Are you prepared then to adopt a Constitution which will disfranchise a large number of Union men in the country and I dare say many in this very house; for I have no doubt there are those in this house who have given "aid and comfort" to the rebellion by furnishing provisions and shelter to their friends and relatives in the rebel army. Then, sir, would you turn all these people away because under the circumstances they might be tried for treason - for this treason is one of those crimes that you can make almost anything treason when you get the jury on your side. I think we ought to show some magnanimity in choosing the laws of the country. I do not think it is a time for us to enter into that spirit that would reopen the inquisition. It is better for us to adopt a policy to heal the bleeding wounds, and to restore peace and harmony and peace and union again among our people and that we may unite in brotherly kindness in supporting the government of the State and country.
This is all I have to say.
MR. WALKER. In drawing an idea from the question which has just been spoken of by my friends on this subject, it seems to me my friend from Kanawha has not understood the secession principles as well as other men who have been more concerned with them. It seems as though one gentleman has spoken to him with tears in his eyes in regard to his being a Union man and that he was brought into that condition against his will. I want to refer this Convention to the fact that that is the voice of every secessionist you get. Every single one you bring before the authorities tells you, I am a Union man; I am a good Union man. I want to know if that kind of a spirit is going to rule this Convention. I say such doctrines as that would certainly cheat us out of our rights at any time. Is it possible to think that there is any gentleman here that will rely upon single word of the party that is arrested and brought up as a prisoner and believe what he says? What is the evidence worth?
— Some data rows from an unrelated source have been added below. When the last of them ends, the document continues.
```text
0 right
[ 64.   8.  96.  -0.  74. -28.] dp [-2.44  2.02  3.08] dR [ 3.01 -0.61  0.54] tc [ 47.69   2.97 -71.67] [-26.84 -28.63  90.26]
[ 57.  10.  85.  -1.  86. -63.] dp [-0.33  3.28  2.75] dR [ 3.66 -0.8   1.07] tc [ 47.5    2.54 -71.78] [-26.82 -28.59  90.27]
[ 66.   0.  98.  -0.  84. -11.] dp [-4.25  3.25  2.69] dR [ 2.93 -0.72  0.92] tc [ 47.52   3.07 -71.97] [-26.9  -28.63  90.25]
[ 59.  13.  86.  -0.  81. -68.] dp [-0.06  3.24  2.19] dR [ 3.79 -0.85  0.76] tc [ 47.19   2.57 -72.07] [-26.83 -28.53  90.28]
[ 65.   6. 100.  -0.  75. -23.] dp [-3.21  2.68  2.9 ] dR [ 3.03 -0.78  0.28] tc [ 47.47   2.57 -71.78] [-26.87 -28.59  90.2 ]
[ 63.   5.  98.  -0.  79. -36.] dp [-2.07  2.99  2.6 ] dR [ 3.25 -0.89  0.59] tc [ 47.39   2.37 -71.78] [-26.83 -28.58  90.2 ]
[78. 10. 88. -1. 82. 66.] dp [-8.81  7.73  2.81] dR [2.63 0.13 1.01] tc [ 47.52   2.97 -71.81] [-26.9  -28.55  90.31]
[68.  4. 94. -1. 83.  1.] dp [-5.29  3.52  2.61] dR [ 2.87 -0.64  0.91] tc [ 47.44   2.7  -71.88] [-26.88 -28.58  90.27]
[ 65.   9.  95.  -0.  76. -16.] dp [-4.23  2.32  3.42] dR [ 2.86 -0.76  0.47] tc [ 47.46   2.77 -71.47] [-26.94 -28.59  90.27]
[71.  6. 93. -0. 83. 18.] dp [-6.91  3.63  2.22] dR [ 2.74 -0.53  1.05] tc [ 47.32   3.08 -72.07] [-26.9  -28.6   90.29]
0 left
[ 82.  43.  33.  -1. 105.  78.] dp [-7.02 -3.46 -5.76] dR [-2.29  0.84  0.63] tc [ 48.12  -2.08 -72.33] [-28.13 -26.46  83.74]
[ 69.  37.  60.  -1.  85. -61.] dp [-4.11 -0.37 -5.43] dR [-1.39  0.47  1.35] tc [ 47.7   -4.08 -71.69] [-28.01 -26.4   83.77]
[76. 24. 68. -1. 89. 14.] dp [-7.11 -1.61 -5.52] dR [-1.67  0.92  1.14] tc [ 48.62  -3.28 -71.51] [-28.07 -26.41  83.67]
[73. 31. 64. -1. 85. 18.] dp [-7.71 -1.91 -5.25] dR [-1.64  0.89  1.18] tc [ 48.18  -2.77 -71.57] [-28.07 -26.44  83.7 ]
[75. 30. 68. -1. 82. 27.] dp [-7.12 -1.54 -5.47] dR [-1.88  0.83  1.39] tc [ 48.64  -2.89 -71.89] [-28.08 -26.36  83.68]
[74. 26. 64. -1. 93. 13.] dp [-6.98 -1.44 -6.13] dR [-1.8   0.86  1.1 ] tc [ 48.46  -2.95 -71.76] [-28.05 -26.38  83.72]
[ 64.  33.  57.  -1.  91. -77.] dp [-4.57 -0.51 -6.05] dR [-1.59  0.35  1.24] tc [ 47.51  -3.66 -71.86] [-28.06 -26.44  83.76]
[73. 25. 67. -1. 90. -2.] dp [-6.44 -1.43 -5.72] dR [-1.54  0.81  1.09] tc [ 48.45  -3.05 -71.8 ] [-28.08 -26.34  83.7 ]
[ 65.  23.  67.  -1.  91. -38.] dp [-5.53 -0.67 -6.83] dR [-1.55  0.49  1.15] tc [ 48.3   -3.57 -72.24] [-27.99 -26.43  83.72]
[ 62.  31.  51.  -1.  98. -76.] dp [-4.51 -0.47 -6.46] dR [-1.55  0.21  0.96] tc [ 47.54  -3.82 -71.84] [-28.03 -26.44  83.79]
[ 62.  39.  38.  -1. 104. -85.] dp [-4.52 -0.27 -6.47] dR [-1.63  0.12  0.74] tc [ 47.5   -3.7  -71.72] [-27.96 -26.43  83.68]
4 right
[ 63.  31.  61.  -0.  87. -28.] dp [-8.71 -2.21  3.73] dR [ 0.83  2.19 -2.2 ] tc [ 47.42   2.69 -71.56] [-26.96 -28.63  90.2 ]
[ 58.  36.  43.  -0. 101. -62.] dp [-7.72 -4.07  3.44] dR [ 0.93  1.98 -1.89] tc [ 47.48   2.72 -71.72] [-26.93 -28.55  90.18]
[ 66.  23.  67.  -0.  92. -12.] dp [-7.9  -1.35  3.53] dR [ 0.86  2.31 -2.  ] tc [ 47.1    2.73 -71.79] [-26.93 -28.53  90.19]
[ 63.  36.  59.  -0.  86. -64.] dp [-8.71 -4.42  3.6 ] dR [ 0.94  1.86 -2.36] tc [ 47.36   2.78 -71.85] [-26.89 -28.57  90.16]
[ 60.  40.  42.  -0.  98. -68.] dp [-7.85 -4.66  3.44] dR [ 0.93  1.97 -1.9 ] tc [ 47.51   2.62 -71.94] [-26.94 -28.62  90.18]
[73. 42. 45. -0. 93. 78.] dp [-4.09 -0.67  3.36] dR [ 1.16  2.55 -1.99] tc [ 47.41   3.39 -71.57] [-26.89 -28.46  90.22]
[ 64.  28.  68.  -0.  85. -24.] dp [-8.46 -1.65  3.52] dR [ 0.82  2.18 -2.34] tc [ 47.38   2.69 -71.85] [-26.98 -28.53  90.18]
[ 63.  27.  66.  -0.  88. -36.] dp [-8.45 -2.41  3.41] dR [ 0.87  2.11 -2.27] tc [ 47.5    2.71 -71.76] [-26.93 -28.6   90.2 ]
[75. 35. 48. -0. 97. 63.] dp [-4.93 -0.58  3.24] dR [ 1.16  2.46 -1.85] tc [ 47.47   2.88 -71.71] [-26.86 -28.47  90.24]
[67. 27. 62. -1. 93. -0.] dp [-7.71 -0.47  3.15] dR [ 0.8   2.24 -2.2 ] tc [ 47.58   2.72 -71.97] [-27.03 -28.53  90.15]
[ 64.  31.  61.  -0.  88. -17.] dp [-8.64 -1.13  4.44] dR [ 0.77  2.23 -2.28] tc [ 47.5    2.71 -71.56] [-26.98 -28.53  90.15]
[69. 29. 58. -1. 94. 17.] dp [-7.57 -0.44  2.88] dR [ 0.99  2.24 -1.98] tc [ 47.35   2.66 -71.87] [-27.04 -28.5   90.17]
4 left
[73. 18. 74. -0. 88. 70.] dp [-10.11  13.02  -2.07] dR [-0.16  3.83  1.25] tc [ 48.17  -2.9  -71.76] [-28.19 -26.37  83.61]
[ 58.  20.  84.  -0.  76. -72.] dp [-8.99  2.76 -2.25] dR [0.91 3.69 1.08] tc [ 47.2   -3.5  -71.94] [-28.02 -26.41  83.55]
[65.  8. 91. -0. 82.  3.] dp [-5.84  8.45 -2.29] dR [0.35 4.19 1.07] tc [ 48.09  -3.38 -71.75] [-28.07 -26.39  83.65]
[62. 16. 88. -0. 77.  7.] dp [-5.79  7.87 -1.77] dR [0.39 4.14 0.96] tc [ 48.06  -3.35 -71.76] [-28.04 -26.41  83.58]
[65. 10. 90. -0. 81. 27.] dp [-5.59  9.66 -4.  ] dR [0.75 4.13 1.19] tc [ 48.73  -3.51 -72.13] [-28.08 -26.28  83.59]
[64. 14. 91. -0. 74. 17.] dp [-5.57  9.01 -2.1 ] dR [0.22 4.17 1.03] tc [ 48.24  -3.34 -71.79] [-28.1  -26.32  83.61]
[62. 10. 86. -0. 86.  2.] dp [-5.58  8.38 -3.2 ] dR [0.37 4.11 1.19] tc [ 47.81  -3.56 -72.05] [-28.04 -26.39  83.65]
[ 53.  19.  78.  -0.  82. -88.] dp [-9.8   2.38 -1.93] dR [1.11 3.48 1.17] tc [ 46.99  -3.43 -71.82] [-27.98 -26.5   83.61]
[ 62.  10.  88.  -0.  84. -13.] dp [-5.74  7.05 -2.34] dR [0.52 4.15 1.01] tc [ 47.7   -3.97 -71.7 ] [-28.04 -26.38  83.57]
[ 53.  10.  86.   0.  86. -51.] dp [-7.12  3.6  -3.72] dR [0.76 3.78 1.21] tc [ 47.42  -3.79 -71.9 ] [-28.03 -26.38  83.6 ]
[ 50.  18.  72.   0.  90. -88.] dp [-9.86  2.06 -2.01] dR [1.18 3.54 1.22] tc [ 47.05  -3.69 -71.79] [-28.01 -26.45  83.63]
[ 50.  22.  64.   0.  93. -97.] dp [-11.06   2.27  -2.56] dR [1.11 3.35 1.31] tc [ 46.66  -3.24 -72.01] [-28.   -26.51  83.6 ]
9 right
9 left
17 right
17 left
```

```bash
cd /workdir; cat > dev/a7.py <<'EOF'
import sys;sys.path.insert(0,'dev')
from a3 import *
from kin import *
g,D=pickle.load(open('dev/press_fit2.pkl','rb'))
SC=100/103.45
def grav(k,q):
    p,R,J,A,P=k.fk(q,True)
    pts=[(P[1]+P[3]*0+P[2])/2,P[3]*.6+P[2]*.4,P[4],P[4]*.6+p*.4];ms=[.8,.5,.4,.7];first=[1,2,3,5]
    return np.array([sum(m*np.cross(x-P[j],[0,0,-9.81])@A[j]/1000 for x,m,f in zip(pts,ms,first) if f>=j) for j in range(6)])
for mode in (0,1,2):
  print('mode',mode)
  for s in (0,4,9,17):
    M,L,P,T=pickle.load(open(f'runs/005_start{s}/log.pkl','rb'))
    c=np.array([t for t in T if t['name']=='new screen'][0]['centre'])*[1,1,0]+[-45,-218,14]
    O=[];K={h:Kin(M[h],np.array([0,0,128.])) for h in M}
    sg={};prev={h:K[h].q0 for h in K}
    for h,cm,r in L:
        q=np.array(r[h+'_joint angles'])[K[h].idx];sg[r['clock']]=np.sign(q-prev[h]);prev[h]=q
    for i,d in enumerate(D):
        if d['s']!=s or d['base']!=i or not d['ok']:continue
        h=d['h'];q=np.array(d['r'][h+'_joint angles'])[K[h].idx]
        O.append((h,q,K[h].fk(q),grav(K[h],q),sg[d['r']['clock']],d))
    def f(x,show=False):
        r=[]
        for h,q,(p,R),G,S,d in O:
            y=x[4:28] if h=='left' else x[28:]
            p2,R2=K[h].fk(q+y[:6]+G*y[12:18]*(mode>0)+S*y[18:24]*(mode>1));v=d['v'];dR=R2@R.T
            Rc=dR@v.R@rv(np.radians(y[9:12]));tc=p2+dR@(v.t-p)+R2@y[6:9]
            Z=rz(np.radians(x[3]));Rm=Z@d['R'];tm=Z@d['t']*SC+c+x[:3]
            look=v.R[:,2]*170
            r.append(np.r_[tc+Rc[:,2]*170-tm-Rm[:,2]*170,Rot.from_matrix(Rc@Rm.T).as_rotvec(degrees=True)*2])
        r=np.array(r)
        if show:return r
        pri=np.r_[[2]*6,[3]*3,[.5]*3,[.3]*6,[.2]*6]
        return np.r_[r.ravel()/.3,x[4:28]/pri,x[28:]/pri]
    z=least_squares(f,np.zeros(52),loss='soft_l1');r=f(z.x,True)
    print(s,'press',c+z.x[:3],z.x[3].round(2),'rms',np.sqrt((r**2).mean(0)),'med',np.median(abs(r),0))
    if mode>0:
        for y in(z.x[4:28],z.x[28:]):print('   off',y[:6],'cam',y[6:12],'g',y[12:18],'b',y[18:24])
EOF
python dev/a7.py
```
They will, every man of them, tell you for the truth, I have done nothing, that they are Union men. They will do it to extricate themselves from the punishment. In regard to the question, I do not see why it is possible that the gentlemen who have argued this case will dread a fair administration of the law by your loyal citizens. It seems to me there is a fear in the minds of every man of them that our loyal citizens will not administer justice and regard the oath they will have to take. I am astonished to see such fears in regard to the loyal men who have stood up so well and so long for the Constitution and laws.
MR. BROWN of Kanawha. I now wish to propose the amendment I indicated before to strike out the word "or" before "felony" in the fourth line, also the word "who" at the end of the line, and the words "has been convicted of" in the fifth line, so that it will read: "but no person who is a minor or of unsound mind, or a pauper, or who is under conviction of treason, felony, or bribery in an election, or who has not been a resident of the State," etc. The only remark I propose to submit is that the sentence is then rendered harmonious with the same disability for each offence.
MR. VAN WINKLE. Although I conceive the matters are entirely distinct and different principles apply to them, yet I am willing, so far as I am concerned, to accept or adopt the amendments suggested by the gentleman from Kanawha.
MR. WILLEY. I do not know whether I comprehend exactly their operation.
MR. VAN WINKLE. It is to put them all on the same footing.
MR. WILLEY. But what will be its operation on the party guilty of crime under conviction of bribery? How long will the penalty last?
MR. VAN WINKLE. If it is punishment by imprisonment, to the end of the imprisonment; if by fine, till the fine is paid.
MR. WILLEY. We do not know what the penalty will be. Is it to extend until the fine is paid or the imprisonment has expired? I am disposed to favor what I suppose to be the object of the amendment, but really I do not see exactly what is to be its effect on the guilty party; how far he will be punished by it. It can have no effect at all until he is found guilty and convicted; and then what is to be the penalty? How far is it to go? I do not understand it exactly.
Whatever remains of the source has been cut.